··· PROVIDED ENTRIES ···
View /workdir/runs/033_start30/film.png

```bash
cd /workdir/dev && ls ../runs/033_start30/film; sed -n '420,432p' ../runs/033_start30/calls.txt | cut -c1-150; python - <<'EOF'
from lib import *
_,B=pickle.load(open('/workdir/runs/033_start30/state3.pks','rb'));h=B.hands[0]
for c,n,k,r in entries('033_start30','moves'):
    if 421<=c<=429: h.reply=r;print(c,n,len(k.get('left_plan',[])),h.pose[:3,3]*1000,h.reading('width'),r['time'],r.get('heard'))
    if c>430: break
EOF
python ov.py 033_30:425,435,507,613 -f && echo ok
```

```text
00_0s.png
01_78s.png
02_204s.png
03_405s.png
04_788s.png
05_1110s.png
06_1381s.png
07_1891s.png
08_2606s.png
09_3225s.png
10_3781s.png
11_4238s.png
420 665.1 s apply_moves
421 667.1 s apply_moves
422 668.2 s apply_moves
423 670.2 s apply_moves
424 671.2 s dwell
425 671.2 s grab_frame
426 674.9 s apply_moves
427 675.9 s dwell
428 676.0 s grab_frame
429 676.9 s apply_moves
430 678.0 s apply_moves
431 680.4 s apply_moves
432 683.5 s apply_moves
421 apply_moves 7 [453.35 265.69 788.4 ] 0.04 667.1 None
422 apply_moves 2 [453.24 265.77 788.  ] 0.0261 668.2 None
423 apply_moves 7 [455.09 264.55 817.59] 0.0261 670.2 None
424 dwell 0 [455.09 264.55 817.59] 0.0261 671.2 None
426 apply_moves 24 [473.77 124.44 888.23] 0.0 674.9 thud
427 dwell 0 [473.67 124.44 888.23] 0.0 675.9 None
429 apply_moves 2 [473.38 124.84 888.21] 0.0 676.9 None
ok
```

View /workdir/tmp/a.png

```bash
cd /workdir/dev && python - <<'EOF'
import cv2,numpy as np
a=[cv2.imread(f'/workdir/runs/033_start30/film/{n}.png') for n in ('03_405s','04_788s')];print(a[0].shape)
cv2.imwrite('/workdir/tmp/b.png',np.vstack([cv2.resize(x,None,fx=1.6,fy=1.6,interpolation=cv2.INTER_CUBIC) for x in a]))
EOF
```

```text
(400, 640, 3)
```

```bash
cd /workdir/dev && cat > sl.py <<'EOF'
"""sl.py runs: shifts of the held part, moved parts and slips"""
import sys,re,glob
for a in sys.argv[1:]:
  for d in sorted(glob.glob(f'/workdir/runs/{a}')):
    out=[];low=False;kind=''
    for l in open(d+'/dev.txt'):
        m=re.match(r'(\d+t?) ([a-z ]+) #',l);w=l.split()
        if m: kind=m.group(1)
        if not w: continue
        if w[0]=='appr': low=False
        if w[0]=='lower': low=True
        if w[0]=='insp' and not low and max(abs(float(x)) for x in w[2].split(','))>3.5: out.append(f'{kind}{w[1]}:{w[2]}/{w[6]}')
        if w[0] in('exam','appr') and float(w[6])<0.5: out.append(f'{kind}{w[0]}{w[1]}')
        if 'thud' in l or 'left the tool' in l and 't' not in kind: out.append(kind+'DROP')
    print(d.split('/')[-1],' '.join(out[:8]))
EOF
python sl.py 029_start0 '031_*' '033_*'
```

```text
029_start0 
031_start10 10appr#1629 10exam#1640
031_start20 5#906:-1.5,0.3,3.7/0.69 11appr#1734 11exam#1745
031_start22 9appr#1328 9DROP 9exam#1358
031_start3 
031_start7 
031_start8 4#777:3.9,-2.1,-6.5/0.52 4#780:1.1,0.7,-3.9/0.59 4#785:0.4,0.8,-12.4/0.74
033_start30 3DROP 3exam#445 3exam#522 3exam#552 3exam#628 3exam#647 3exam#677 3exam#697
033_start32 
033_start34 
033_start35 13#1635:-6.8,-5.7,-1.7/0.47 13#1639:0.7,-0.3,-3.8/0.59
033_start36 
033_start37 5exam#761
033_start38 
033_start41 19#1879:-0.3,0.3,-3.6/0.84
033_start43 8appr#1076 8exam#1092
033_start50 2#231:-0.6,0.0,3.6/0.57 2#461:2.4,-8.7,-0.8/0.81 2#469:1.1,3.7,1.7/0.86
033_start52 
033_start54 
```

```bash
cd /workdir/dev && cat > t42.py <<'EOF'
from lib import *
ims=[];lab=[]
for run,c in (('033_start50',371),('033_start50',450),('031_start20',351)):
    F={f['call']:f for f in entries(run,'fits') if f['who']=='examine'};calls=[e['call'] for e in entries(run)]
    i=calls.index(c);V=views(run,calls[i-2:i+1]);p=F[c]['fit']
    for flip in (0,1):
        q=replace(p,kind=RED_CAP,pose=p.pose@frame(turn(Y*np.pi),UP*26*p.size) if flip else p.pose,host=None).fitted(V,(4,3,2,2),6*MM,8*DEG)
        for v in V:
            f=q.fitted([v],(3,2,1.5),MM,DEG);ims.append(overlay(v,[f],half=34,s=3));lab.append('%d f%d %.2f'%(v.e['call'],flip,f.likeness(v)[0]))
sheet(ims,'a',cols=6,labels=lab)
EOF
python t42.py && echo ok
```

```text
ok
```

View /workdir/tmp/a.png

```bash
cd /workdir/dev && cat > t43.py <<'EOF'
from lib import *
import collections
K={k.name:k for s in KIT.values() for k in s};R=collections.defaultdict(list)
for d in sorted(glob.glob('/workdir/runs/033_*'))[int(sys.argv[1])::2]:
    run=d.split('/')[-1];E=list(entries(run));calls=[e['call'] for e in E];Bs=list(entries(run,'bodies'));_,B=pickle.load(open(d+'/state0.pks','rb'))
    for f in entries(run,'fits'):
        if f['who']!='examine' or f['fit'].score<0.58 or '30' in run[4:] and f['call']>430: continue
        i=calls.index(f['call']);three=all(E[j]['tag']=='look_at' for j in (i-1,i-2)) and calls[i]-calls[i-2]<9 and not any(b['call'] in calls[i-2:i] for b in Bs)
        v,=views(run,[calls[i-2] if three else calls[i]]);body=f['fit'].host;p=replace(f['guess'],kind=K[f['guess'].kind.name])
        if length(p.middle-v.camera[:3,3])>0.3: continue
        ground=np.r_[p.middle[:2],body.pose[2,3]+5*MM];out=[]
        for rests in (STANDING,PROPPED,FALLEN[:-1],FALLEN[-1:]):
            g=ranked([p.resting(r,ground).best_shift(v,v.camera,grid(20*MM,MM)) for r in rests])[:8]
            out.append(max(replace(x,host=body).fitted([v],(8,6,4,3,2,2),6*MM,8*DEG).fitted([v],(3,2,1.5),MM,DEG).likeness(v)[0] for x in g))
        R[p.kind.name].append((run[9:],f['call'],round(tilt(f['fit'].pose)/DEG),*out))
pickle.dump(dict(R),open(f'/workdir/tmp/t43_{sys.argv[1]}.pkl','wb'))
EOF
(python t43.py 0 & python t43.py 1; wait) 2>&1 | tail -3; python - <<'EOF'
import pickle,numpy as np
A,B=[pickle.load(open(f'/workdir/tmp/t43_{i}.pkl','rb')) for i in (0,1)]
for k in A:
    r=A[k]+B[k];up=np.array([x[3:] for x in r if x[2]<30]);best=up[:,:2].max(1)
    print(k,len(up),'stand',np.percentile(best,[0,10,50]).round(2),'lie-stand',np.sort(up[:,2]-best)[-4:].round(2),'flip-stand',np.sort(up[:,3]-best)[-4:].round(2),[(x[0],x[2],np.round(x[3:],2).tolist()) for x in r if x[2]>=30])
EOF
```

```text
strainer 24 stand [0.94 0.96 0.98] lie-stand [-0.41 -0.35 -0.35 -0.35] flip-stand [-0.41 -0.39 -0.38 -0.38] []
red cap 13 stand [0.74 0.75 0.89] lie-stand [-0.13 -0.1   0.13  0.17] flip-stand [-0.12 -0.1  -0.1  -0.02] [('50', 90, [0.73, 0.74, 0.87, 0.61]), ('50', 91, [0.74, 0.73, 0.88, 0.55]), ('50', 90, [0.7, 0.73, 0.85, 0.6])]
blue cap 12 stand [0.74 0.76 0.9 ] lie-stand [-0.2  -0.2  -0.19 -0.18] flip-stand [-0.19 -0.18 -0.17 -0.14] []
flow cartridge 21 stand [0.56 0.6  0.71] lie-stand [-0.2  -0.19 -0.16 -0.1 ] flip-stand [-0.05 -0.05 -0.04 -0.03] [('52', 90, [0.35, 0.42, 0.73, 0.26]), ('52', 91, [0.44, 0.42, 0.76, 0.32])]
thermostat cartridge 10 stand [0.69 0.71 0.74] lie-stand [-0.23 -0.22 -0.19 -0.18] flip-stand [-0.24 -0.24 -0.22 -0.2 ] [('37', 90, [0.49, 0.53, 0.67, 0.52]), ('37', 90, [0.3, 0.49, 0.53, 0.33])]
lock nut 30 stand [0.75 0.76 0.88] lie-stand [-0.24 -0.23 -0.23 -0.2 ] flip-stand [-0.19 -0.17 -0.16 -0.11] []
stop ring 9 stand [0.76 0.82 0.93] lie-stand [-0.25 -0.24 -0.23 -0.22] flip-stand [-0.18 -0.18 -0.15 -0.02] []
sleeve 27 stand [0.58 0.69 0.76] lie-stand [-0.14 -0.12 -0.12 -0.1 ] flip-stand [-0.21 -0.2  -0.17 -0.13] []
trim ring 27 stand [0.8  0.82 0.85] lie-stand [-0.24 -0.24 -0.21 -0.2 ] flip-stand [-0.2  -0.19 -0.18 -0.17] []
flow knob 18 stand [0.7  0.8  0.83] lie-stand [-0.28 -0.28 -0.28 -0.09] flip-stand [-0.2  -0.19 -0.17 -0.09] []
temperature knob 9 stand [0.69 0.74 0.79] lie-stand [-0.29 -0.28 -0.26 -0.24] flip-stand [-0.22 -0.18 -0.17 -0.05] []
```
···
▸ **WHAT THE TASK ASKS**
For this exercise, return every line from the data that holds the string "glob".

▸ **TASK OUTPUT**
import sys,re,glob
  for d in sorted(glob.glob(f'/workdir/runs/{a}')):
for d in sorted(glob.glob('/workdir/runs/033_*'))[int(sys.argv[1])::2]:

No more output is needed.